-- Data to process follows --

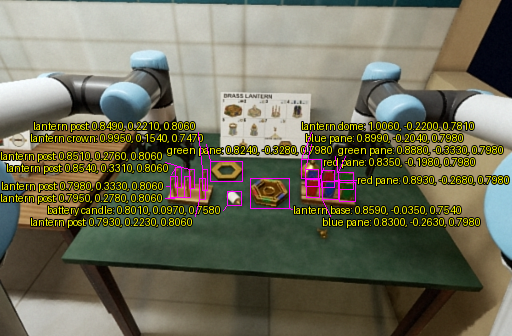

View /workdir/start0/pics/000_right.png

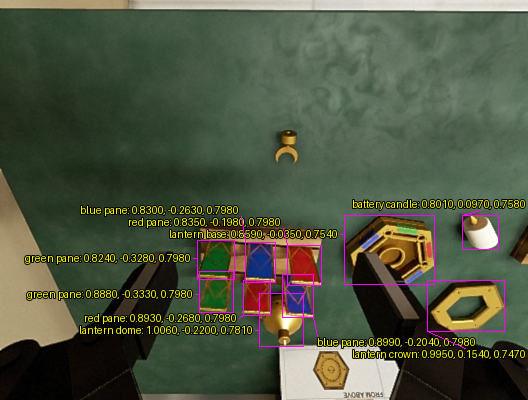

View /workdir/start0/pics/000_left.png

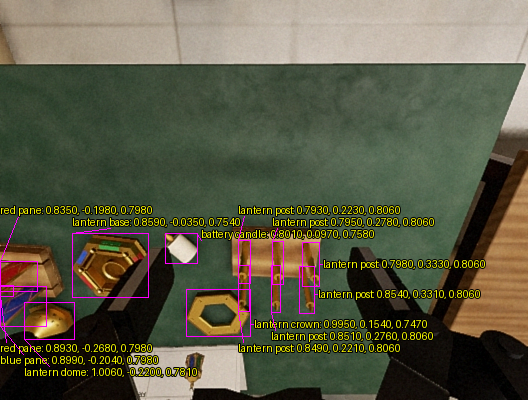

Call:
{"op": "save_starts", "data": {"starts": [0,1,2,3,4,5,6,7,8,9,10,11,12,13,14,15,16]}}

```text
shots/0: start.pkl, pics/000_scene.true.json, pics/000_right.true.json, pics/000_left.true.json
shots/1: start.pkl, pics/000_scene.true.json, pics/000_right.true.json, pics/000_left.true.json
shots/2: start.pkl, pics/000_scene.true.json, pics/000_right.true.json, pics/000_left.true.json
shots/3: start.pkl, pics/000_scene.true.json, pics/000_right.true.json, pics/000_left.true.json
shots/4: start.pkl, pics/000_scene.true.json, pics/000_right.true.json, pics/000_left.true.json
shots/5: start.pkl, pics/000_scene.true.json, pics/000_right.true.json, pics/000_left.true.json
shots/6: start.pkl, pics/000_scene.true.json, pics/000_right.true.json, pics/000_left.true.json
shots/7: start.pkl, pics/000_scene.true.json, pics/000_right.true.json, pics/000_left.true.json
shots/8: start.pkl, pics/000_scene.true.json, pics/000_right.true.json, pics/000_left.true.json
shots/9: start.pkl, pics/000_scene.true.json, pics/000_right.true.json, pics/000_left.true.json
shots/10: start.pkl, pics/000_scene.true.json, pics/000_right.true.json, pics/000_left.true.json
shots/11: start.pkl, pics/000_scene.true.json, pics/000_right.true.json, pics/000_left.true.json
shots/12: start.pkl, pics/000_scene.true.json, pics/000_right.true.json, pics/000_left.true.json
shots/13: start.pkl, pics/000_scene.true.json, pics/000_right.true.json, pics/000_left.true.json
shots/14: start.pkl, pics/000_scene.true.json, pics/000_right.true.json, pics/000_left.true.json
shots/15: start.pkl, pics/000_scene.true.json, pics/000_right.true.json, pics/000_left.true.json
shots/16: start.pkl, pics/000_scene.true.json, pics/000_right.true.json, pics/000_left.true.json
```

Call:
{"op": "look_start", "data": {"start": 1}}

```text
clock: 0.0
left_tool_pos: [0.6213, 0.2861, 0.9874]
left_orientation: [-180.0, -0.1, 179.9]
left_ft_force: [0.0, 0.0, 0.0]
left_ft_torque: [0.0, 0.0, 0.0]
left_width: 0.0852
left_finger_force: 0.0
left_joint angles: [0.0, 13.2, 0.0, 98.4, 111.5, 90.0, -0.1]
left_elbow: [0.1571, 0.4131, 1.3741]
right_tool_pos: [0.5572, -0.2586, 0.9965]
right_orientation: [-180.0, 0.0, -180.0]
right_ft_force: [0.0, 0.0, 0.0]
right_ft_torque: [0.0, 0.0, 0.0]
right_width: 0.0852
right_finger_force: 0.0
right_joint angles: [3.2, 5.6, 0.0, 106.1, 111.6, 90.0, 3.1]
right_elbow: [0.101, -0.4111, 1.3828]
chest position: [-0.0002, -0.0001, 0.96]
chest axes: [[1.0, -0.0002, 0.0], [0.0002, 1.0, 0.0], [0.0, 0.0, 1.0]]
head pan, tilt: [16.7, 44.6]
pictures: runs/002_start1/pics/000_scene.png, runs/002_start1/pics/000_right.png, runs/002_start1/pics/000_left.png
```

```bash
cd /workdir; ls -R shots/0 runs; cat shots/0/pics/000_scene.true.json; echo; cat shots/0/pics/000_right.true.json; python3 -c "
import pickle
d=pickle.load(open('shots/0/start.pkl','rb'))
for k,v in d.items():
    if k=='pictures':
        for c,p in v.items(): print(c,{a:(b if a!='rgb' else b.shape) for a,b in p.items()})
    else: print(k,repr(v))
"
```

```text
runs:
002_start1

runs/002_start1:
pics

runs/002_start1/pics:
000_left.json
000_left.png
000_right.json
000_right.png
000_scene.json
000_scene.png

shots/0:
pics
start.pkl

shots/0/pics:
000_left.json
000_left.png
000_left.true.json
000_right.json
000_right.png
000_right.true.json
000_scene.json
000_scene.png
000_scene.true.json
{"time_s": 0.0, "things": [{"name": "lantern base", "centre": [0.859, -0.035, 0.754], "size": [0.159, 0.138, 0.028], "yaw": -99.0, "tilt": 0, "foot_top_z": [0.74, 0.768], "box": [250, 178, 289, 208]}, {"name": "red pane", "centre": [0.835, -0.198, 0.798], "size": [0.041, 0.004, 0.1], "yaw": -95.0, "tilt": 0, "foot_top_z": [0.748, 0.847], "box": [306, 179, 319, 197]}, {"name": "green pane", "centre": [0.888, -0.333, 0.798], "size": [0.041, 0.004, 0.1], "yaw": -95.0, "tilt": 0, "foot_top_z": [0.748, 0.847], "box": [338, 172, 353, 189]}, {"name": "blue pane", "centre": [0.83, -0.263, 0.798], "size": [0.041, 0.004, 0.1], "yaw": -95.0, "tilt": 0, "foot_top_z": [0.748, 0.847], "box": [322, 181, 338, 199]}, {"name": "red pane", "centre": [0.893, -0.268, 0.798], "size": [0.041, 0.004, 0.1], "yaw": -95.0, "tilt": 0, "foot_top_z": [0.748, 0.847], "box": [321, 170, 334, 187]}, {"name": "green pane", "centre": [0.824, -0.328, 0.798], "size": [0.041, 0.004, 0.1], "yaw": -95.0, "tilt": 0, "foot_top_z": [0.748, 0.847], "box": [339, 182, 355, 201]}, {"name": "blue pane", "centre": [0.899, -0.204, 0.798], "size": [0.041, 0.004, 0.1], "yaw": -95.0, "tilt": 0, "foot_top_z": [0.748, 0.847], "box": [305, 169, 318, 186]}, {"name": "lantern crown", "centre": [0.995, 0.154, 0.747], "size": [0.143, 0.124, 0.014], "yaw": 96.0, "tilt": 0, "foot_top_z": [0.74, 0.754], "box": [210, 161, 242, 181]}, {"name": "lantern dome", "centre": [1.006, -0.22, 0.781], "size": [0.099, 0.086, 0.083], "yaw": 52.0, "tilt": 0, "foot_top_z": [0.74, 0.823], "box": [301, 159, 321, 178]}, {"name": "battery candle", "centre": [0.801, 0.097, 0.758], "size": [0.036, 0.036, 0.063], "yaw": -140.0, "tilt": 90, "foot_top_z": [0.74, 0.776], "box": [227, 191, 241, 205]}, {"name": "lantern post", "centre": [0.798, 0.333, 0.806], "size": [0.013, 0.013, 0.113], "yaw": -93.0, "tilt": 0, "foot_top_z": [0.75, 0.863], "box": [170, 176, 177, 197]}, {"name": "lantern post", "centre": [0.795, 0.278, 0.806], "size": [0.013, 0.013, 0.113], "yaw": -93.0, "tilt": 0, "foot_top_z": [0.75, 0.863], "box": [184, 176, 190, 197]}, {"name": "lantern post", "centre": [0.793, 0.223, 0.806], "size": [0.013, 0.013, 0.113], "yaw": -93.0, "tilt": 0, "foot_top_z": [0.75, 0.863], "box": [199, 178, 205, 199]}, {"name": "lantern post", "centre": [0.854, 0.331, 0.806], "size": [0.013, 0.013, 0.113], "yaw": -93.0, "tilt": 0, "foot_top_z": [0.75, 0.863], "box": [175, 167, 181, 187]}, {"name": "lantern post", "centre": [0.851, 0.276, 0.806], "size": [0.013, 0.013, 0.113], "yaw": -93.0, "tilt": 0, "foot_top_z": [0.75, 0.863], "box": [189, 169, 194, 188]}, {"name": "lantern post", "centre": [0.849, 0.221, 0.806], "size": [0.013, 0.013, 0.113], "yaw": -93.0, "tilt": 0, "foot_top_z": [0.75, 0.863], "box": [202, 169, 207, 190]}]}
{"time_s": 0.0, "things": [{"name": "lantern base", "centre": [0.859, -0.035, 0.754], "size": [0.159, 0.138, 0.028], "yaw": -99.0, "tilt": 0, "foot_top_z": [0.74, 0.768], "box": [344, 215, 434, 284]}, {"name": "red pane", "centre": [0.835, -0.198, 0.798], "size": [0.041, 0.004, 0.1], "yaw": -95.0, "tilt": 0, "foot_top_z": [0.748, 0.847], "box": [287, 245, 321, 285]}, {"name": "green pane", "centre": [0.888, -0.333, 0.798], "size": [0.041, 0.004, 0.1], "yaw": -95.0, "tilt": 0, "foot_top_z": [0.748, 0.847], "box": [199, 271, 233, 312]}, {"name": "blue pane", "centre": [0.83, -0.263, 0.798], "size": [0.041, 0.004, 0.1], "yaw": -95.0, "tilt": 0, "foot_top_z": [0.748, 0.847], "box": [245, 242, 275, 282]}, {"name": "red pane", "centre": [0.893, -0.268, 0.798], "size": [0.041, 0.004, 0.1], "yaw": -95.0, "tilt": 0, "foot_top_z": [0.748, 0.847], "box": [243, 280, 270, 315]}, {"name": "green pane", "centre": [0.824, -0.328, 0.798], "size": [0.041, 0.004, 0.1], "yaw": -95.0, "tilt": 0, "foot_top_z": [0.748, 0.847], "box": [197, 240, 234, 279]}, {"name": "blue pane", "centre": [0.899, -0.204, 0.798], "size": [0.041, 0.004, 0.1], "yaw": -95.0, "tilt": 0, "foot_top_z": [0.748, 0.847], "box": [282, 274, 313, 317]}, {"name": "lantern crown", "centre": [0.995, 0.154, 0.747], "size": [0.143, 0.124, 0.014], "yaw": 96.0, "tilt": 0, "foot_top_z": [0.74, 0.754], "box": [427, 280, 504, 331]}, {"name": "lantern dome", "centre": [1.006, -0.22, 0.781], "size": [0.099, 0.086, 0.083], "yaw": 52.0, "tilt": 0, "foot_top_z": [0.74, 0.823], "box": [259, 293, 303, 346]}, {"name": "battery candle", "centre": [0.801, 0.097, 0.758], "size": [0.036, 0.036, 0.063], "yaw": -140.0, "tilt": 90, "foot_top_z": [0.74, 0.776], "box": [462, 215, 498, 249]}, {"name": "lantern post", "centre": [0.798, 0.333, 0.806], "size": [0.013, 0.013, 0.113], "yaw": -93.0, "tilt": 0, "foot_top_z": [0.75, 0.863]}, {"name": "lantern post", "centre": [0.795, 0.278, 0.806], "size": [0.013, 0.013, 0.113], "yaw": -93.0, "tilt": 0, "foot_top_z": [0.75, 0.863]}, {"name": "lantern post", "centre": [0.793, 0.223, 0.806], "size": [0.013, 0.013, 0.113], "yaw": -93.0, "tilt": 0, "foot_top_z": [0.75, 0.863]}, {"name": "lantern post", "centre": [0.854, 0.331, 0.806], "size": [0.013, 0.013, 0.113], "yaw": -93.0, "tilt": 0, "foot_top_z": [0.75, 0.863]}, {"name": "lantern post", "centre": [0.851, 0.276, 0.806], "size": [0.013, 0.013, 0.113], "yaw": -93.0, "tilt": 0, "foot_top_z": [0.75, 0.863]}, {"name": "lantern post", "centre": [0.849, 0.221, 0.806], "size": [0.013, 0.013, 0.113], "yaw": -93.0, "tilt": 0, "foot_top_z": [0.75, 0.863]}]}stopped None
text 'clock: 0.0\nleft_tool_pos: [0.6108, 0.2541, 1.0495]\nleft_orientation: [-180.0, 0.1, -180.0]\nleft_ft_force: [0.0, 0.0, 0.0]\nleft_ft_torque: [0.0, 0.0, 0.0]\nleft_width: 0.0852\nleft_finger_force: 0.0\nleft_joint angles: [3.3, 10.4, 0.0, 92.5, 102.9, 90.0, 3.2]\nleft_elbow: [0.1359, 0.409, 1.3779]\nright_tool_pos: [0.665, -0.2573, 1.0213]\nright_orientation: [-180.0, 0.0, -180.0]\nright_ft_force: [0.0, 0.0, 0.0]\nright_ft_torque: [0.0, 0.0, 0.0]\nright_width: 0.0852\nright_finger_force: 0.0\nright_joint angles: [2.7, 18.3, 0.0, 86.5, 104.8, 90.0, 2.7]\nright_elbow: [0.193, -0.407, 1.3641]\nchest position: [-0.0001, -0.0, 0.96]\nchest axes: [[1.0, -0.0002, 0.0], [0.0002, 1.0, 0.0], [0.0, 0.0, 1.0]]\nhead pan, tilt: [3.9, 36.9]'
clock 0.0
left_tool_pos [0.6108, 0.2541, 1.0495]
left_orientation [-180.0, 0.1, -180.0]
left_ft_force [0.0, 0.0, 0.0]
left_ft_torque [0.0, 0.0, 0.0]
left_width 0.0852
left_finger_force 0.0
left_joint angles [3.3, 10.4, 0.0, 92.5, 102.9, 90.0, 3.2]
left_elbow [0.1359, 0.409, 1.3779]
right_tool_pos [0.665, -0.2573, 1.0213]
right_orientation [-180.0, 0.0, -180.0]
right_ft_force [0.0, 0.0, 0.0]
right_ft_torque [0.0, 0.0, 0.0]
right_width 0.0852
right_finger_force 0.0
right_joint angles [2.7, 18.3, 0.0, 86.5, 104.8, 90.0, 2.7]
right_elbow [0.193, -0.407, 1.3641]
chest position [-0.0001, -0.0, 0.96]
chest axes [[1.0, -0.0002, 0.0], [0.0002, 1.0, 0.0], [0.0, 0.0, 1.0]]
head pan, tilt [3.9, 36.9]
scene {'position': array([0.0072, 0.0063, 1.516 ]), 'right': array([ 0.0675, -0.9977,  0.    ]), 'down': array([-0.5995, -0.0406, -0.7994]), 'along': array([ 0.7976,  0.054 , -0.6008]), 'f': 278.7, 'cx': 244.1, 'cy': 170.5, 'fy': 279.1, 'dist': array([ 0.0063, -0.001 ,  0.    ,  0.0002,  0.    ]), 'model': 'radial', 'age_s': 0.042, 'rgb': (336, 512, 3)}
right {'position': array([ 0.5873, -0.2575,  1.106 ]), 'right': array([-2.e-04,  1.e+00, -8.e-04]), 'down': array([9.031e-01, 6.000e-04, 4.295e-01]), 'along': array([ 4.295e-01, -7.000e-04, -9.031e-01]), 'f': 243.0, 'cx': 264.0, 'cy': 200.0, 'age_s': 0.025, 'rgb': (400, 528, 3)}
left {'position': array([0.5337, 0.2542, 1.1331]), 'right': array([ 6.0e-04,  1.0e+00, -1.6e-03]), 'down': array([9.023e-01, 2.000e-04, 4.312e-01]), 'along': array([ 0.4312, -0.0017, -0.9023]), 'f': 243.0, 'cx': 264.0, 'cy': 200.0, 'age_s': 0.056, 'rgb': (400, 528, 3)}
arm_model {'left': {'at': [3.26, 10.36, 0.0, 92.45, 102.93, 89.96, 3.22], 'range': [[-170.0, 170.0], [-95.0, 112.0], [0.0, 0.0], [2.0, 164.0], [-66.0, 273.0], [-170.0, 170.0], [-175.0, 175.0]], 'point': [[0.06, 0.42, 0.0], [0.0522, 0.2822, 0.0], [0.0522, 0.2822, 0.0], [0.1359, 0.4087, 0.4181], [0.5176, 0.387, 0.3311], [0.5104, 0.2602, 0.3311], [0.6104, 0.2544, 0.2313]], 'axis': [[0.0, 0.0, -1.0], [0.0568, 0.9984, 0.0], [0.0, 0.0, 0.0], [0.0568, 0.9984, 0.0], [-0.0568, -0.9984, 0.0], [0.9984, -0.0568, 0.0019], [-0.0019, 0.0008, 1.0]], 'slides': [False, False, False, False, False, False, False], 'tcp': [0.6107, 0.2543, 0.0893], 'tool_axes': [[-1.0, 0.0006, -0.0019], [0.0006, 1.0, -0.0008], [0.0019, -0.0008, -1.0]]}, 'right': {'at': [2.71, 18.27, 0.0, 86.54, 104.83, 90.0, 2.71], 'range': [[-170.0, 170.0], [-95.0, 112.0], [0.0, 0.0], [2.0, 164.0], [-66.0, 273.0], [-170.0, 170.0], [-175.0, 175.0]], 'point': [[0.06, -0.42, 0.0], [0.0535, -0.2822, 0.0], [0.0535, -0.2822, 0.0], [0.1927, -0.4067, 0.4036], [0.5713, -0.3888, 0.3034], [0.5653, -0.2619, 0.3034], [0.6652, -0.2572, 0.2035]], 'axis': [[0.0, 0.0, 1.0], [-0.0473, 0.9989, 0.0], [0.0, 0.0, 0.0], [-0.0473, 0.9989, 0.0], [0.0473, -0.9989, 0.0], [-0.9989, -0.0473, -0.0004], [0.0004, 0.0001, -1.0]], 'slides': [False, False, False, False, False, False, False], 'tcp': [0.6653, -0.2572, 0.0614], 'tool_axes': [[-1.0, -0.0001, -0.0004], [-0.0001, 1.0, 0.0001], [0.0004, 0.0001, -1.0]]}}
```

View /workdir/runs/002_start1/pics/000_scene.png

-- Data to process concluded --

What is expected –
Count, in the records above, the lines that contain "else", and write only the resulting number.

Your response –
2